Multi-tasking micro-LEDs targeted at Wi-Fi-like communications, while displaying information and illuminating homes

With the target of drawing academic and industrial expertise together to address the solid-state lighting/electronics interface and its implications for custom-controlled lighting systems, Scotland’s University of Strathclyde is already establishing the Intelligent Lighting Centre (ILC) in its Technology and Innovation Centre (TIC, a £103m research and innovation hub currently under construction).

Now, it is also leading a new £4.6m four-year program ‘Ultra-parallel visible light communications: UP-VLC’, funded by the UK Engineering and Physical Sciences Research Council (EPSRC) from September 2012 to August 2016, which is investigating solid-state lighting for next-generation optical communications. The program aims to pioneer new data communications infrastructure based on solid-state lighting, where lighting components provide both illumination and an ultra-high-bandwidth ‘light fidelity (Li-Fi)’ technology complementary to traditional radio wave and microwave Wi-Fi wireless communications.

Although the potential possibilities offered by Li-Fi are already being explored globally, a consortium of UK universities is pursuing a distinctive vision that could deliver enormous benefits, it is reckoned.

“Imagine an LED array beside a motorway helping to light the road, displaying the latest traffic updates and transmitting internet information wirelessly to passengers’ laptops, netbooks and smartphones,” says professor Martin Dawson of the University of Strathclyde’s Institute of Photonics. “This is the kind of extraordinary, energy-saving parallelism that we believe our pioneering technology could deliver.”

Prof DawsonPicture: The University of Strathclyde professor Martin Dawson, who is leading the research.

“The Universities of Cambridge, Edinburgh, Oxford and St Andrews are all working with us, bringing specific expertise in complementary areas that will equip the consortium to tackle the many formidable challenges involved – in electronics, computing and materials, for instance – in making this vision a reality,” Dawson says. “This is technology that could start to touch every aspect of human life within a decade.”

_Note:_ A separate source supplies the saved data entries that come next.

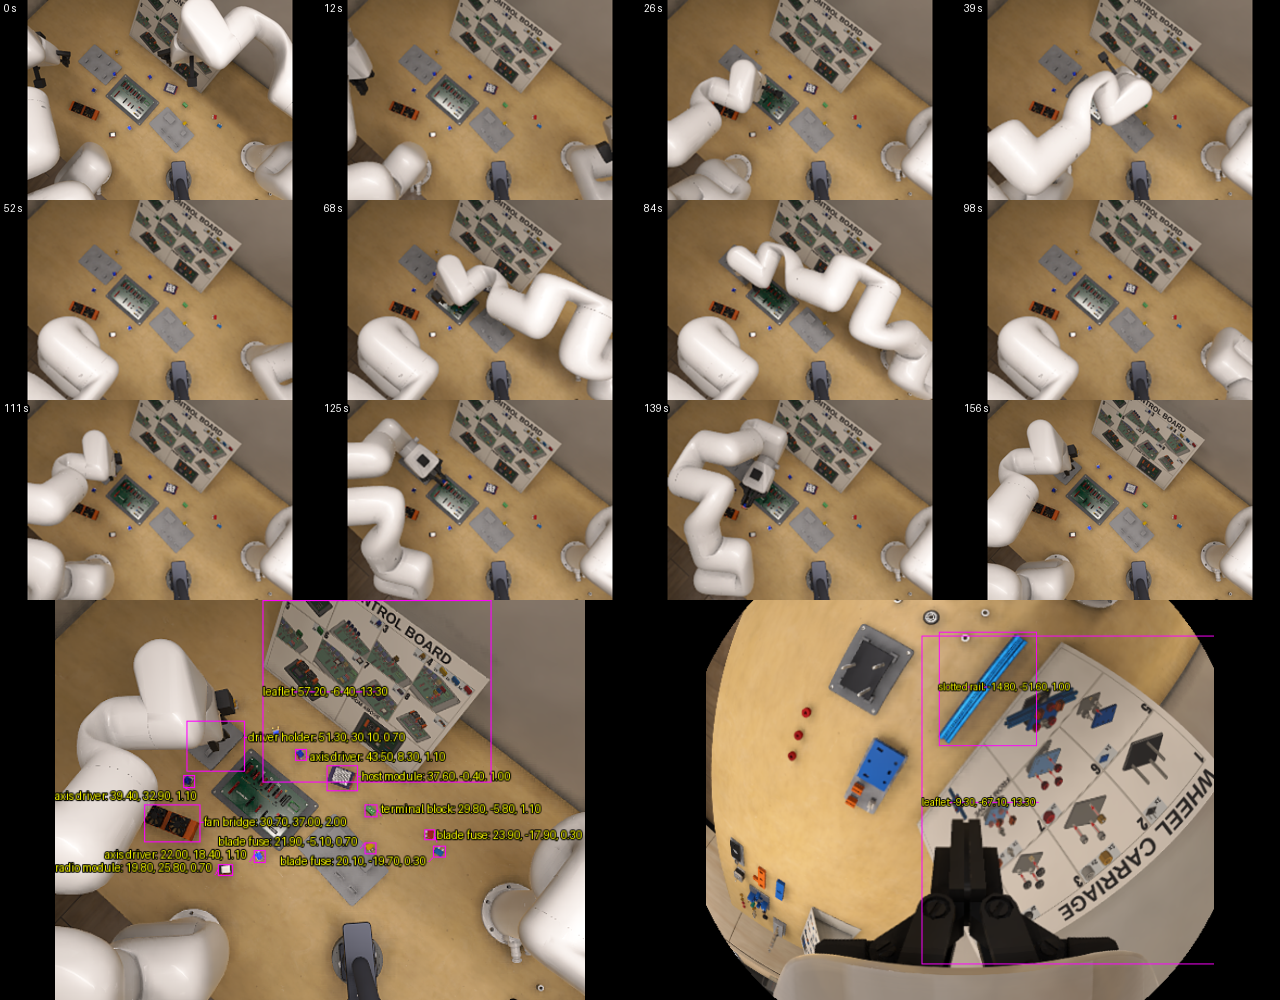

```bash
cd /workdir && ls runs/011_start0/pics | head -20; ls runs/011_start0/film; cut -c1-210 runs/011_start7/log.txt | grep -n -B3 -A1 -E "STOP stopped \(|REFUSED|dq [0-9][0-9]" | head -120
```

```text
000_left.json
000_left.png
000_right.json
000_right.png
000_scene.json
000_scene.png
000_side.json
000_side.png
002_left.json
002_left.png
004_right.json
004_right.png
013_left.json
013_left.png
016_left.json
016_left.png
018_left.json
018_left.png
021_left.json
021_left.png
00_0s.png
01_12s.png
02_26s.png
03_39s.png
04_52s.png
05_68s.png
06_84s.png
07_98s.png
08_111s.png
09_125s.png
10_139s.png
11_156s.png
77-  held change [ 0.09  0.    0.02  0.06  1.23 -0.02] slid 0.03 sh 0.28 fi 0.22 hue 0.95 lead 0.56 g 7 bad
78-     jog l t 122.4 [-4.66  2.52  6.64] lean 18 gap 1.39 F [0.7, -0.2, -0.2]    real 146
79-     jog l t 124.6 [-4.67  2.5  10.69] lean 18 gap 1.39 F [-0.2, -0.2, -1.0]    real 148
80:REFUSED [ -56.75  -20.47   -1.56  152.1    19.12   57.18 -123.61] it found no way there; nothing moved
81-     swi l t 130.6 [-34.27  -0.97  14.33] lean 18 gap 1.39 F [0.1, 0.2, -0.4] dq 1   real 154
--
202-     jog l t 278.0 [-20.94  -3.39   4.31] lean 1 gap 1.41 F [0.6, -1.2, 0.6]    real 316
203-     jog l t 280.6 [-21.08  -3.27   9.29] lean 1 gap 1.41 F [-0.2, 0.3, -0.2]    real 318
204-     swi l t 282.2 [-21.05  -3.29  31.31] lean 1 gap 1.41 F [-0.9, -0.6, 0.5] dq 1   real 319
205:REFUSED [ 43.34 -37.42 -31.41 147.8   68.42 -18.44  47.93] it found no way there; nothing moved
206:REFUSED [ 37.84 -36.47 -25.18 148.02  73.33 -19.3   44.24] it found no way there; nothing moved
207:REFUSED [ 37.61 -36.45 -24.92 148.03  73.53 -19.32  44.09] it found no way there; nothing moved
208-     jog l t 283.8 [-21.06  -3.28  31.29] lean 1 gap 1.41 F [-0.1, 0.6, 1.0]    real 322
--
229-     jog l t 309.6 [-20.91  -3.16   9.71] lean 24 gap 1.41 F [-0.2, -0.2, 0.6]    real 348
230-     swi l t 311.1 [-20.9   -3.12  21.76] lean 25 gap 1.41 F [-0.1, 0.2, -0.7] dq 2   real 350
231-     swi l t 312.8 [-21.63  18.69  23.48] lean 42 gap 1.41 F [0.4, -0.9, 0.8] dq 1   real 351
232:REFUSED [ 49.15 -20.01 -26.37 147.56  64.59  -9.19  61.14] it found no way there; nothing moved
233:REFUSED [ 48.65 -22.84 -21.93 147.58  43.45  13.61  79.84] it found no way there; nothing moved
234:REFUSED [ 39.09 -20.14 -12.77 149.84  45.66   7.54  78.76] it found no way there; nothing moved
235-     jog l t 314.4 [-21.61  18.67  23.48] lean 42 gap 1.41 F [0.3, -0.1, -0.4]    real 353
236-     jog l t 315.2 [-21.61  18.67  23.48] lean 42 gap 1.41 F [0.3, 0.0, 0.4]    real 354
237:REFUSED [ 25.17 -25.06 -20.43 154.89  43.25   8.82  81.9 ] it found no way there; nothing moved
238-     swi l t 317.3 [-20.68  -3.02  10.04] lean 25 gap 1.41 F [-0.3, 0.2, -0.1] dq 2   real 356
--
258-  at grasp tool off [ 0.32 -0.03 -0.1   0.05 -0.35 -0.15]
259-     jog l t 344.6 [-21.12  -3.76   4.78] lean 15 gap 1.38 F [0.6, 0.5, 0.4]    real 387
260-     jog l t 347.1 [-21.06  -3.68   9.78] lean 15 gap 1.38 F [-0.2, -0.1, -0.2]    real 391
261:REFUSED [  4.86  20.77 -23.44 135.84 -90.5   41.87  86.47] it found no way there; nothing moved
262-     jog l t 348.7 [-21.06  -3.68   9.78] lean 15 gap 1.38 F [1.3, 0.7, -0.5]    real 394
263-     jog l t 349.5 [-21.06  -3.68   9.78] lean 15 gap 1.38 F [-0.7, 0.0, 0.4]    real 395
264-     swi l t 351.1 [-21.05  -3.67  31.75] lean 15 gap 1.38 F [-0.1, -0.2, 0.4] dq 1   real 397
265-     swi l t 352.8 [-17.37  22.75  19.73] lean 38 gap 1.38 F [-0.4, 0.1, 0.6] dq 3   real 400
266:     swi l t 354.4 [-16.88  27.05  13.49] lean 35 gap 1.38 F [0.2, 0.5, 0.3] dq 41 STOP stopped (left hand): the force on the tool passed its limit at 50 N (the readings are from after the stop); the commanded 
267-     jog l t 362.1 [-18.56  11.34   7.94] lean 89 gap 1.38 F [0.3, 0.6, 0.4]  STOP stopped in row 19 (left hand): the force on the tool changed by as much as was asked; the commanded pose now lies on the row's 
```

Imperceptibly, LEDs flicker on and off thousands of times a second. By altering the length of the flickers, it is possible to send digital information to specially adapted PCs and other electronic devices. This would make the visible part of the electromagnetic spectrum available for internet communications, easing pressure on the increasingly crowded parts of the spectrum currently being used, it is reckoned.

But rather than developing Li-Fi LEDs around 1mm2 in size (on which other research concentrates), the EPSRC-funded team is developing micron-sized gallium nitride (GaN)-based LEDs that potentially offer major advantages, it is reckoned.
First, the LEDs are able to flicker on and off 1000 times quicker than the larger LEDs, so they can transmit data more quickly. Second, 1000 micron-sized LEDs would fit into the space occupied by a single larger 1mm2 LED, with each LED acting as a separate communication channel. A 1mm2-sized array of micron-sized LEDs could therefore communicate 1000 x 1000 (i.e. 1 million) times more information than one 1mm2 LED.

Each micron-sized LED would also act as a minute pixel. So one large LED array display – for example, used to light a living room, a meeting room or the interior of an aircraft – could also be used as a screen displaying information, at the same time as providing internet communications and lighting.

Eventually, it could be possible for the LEDs to incorporate sensing capabilities too, reckon the researchers. For example, a mobile phone could be equipped with a flash that – when pointed at a shop display in which every item has been given an electronic price tag – could display the price of these items.

Spin-out companies related to this research are Glasgow-based mLED Ltd and Edinburgh-based pureVLC Ltd.  

For more information, see the audio slide show ‘Li-Fi Multi-tasking micro-lights could spark a communications revolution’ at the link below.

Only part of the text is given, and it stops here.